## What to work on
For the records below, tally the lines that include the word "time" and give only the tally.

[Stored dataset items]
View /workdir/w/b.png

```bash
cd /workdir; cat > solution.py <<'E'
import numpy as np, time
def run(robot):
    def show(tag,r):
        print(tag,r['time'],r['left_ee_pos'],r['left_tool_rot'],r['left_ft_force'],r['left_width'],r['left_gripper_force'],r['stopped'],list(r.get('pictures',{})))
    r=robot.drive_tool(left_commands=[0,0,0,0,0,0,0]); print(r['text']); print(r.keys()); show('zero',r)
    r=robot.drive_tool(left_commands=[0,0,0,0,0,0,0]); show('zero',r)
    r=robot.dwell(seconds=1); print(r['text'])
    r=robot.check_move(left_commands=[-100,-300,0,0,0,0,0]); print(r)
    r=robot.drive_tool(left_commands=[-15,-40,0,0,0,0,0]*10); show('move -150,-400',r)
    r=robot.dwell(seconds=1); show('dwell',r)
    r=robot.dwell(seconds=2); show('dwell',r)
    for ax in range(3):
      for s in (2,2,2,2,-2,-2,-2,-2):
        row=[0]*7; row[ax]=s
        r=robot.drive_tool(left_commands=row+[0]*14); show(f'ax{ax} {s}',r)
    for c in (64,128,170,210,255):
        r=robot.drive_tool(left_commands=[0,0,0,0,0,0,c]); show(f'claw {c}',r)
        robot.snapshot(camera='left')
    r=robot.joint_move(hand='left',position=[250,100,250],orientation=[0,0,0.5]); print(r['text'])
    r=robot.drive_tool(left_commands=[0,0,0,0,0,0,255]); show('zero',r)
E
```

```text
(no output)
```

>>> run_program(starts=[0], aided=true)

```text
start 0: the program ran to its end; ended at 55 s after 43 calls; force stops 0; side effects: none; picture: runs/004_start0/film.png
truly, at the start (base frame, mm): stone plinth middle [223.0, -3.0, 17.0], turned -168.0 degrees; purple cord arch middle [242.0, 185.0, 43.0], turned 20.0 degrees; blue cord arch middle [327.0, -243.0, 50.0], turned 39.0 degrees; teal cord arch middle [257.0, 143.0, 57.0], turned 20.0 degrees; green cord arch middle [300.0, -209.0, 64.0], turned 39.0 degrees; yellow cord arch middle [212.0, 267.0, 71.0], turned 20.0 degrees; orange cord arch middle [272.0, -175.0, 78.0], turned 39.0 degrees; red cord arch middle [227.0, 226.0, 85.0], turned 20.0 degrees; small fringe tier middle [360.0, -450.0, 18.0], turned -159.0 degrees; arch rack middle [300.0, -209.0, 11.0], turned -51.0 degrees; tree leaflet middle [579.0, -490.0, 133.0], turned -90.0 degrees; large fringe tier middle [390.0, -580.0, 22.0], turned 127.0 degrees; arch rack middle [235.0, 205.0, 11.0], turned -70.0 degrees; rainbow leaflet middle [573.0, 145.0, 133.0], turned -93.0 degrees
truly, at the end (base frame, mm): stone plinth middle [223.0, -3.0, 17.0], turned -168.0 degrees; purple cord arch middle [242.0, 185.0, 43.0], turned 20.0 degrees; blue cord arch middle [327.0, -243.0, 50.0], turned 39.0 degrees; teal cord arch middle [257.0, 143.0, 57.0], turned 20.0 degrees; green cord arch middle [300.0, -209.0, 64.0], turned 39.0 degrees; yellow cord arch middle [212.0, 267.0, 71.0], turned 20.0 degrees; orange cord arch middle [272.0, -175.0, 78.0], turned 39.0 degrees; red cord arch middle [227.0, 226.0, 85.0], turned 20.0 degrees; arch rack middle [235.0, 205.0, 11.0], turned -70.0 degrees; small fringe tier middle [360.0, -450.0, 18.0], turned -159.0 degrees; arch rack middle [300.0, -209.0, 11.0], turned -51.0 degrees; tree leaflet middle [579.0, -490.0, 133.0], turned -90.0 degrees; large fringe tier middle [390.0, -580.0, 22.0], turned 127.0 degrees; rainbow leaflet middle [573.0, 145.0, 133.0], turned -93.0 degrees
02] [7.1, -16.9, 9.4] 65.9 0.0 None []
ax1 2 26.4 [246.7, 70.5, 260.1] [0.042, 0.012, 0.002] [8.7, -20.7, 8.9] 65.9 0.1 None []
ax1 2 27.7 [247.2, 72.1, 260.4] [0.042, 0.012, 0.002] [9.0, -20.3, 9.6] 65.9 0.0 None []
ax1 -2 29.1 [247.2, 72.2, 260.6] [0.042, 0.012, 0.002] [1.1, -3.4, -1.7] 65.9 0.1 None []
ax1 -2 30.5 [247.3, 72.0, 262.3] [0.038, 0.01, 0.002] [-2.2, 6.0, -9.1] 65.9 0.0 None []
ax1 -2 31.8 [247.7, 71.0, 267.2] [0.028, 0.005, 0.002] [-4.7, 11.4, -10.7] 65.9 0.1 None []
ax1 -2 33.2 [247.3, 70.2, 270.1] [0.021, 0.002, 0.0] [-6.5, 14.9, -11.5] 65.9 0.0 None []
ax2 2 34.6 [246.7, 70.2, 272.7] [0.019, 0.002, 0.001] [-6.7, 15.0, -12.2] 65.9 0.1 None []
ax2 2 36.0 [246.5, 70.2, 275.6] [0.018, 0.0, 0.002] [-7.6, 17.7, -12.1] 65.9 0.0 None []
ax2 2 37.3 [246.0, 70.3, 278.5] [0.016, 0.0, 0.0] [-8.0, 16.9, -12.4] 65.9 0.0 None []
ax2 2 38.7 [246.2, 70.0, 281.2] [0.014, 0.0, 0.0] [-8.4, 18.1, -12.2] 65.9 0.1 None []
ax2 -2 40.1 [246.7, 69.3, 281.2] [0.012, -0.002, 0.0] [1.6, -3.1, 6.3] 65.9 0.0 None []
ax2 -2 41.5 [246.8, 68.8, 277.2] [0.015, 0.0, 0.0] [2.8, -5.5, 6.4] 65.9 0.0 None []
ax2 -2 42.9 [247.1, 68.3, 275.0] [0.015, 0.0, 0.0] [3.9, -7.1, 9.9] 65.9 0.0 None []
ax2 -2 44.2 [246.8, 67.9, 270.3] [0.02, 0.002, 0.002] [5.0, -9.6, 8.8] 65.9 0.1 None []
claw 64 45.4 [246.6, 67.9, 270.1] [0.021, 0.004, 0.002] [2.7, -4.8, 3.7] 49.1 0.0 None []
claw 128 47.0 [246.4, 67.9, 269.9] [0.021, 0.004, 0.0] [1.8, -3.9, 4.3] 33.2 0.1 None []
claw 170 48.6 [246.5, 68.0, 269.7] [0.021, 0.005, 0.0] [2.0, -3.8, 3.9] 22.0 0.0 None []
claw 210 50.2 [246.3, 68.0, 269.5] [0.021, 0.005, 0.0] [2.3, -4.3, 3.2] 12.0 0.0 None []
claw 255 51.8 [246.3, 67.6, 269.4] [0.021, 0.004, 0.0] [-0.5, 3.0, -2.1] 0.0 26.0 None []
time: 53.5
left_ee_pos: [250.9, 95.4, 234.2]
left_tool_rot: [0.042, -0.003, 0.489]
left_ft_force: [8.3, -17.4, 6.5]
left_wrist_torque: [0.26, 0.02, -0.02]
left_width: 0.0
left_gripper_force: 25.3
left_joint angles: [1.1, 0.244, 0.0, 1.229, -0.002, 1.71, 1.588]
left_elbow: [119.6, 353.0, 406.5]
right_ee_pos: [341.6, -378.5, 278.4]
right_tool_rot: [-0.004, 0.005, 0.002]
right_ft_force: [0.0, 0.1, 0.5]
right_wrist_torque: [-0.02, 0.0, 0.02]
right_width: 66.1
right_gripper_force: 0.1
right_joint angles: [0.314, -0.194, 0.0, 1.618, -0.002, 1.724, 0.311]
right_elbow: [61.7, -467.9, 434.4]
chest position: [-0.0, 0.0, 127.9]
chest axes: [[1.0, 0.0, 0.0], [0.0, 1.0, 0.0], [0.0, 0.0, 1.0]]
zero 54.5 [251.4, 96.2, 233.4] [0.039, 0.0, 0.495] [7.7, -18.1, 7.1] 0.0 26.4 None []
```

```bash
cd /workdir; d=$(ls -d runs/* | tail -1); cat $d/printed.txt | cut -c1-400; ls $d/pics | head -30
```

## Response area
3